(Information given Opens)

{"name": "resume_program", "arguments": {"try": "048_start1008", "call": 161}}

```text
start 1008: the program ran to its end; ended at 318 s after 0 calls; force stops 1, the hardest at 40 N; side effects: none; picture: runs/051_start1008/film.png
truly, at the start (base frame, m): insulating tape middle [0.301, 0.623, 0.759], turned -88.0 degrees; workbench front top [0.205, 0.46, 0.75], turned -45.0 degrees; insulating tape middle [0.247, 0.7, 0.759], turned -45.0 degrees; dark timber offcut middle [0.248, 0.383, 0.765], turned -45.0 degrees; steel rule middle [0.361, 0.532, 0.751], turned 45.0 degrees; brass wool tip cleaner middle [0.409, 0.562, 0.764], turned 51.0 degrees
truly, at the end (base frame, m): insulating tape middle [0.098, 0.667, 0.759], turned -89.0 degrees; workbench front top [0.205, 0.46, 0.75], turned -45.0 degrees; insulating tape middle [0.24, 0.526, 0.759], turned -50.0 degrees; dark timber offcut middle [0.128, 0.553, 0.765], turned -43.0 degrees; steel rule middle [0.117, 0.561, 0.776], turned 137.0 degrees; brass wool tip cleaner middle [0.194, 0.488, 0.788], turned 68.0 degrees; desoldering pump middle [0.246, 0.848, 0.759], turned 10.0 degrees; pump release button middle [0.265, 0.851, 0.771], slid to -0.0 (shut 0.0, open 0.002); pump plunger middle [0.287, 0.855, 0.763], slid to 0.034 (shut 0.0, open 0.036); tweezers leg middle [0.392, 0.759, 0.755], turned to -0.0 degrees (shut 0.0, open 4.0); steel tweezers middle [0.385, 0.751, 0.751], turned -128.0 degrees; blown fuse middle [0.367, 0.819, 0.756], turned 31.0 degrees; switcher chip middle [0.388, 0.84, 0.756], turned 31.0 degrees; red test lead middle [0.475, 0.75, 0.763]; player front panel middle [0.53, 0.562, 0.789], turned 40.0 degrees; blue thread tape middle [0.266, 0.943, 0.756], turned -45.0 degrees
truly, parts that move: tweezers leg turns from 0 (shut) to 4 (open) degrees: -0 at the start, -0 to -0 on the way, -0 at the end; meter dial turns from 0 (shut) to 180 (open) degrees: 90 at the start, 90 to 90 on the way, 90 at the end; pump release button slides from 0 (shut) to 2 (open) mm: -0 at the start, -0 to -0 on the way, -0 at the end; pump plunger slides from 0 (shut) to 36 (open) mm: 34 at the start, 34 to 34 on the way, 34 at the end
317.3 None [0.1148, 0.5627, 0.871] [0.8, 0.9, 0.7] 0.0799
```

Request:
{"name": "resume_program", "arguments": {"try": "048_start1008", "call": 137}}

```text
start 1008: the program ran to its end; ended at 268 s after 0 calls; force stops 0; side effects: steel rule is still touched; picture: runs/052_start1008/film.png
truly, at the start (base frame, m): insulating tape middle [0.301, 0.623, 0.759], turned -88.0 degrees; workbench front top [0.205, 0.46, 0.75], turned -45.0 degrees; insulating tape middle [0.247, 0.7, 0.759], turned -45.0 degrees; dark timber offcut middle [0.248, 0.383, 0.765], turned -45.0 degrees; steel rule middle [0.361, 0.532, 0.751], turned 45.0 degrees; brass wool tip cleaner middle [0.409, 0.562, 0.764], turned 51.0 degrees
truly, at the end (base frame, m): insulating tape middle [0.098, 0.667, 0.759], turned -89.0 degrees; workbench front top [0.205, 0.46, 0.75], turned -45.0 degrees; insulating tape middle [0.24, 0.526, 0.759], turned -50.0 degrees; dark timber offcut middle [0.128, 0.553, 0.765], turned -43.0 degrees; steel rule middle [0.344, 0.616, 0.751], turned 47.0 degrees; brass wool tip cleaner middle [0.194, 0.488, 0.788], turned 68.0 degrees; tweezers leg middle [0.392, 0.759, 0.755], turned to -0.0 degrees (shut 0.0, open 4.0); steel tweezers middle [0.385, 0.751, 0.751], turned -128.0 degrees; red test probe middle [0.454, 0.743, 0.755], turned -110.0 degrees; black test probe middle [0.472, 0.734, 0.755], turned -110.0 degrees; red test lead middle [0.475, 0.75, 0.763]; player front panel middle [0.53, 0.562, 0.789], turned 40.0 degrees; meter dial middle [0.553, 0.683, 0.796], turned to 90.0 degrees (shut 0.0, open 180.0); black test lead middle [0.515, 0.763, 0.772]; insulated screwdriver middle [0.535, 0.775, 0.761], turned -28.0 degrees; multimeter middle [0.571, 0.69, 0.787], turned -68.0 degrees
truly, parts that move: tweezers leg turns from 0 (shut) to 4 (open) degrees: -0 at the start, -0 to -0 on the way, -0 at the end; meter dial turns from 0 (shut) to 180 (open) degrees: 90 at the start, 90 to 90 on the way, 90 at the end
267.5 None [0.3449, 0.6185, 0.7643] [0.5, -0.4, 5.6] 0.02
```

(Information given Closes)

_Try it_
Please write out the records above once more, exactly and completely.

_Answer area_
{"name": "resume_program", "arguments": {"try": "048_start1008", "call": 161}}

```text
start 1008: the program ran to its end; ended at 318 s after 0 calls; force stops 1, the hardest at 40 N; side effects: none; picture: runs/051_start1008/film.png
truly, at the start (base frame, m): insulating tape middle [0.301, 0.623, 0.759], turned -88.0 degrees; workbench front top [0.205, 0.46, 0.75], turned -45.0 degrees; insulating tape middle [0.247, 0.7, 0.759], turned -45.0 degrees; dark timber offcut middle [0.248, 0.383, 0.765], turned -45.0 degrees; steel rule middle [0.361, 0.532, 0.751], turned 45.0 degrees; brass wool tip cleaner middle [0.409, 0.562, 0.764], turned 51.0 degrees
truly, at the end (base frame, m): insulating tape middle [0.098, 0.667, 0.759], turned -89.0 degrees; workbench front top [0.205, 0.46, 0.75], turned -45.0 degrees; insulating tape middle [0.24, 0.526, 0.759], turned -50.0 degrees; dark timber offcut middle [0.128, 0.553, 0.765], turned -43.0 degrees; steel rule middle [0.117, 0.561, 0.776], turned 137.0 degrees; brass wool tip cleaner middle [0.194, 0.488, 0.788], turned 68.0 degrees; desoldering pump middle [0.246, 0.848, 0.759], turned 10.0 degrees; pump release button middle [0.265, 0.851, 0.771], slid to -0.0 (shut 0.0, open 0.002); pump plunger middle [0.287, 0.855, 0.763], slid to 0.034 (shut 0.0, open 0.036); tweezers leg middle [0.392, 0.759, 0.755], turned to -0.0 degrees (shut 0.0, open 4.0); steel tweezers middle [0.385, 0.751, 0.751], turned -128.0 degrees; blown fuse middle [0.367, 0.819, 0.756], turned 31.0 degrees; switcher chip middle [0.388, 0.84, 0.756], turned 31.0 degrees; red test lead middle [0.475, 0.75, 0.763]; player front panel middle [0.53, 0.562, 0.789], turned 40.0 degrees; blue thread tape middle [0.266, 0.943, 0.756], turned -45.0 degrees
truly, parts that move: tweezers leg turns from 0 (shut) to 4 (open) degrees: -0 at the start, -0 to -0 on the way, -0 at the end; meter dial turns from 0 (shut) to 180 (open) degrees: 90 at the start, 90 to 90 on the way, 90 at the end; pump release button slides from 0 (shut) to 2 (open) mm: -0 at the start, -0 to -0 on the way, -0 at the end; pump plunger slides from 0 (shut) to 36 (open) mm: 34 at the start, 34 to 34 on the way, 34 at the end
317.3 None [0.1148, 0.5627, 0.871] [0.8, 0.9, 0.7] 0.0799
```

Request:
{"name": "resume_program", "arguments": {"try": "048_start1008", "call": 137}}

```text
start 1008: the program ran to its end; ended at 268 s after 0 calls; force stops 0; side effects: steel rule is still touched; picture: runs/052_start1008/film.png
truly, at the start (base frame, m): insulating tape middle [0.301, 0.623, 0.759], turned -88.0 degrees; workbench front top [0.205, 0.46, 0.75], turned -45.0 degrees; insulating tape middle [0.247, 0.7, 0.759], turned -45.0 degrees; dark timber offcut middle [0.248, 0.383, 0.765], turned -45.0 degrees; steel rule middle [0.361, 0.532, 0.751], turned 45.0 degrees; brass wool tip cleaner middle [0.409, 0.562, 0.764], turned 51.0 degrees
truly, at the end (base frame, m): insulating tape middle [0.098, 0.667, 0.759], turned -89.0 degrees; workbench front top [0.205, 0.46, 0.75], turned -45.0 degrees; insulating tape middle [0.24, 0.526, 0.759], turned -50.0 degrees; dark timber offcut middle [0.128, 0.553, 0.765], turned -43.0 degrees; steel rule middle [0.344, 0.616, 0.751], turned 47.0 degrees; brass wool tip cleaner middle [0.194, 0.488, 0.788], turned 68.0 degrees; tweezers leg middle [0.392, 0.759, 0.755], turned to -0.0 degrees (shut 0.0, open 4.0); steel tweezers middle [0.385, 0.751, 0.751], turned -128.0 degrees; red test probe middle [0.454, 0.743, 0.755], turned -110.0 degrees; black test probe middle [0.472, 0.734, 0.755], turned -110.0 degrees; red test lead middle [0.475, 0.75, 0.763]; player front panel middle [0.53, 0.562, 0.789], turned 40.0 degrees; meter dial middle [0.553, 0.683, 0.796], turned to 90.0 degrees (shut 0.0, open 180.0); black test lead middle [0.515, 0.763, 0.772]; insulated screwdriver middle [0.535, 0.775, 0.761], turned -28.0 degrees; multimeter middle [0.571, 0.69, 0.787], turned -68.0 degrees
truly, parts that move: tweezers leg turns from 0 (shut) to 4 (open) degrees: -0 at the start, -0 to -0 on the way, -0 at the end; meter dial turns from 0 (shut) to 180 (open) degrees: 90 at the start, 90 to 90 on the way, 90 at the end
267.5 None [0.3449, 0.6185, 0.7643] [0.5, -0.4, 5.6] 0.02
```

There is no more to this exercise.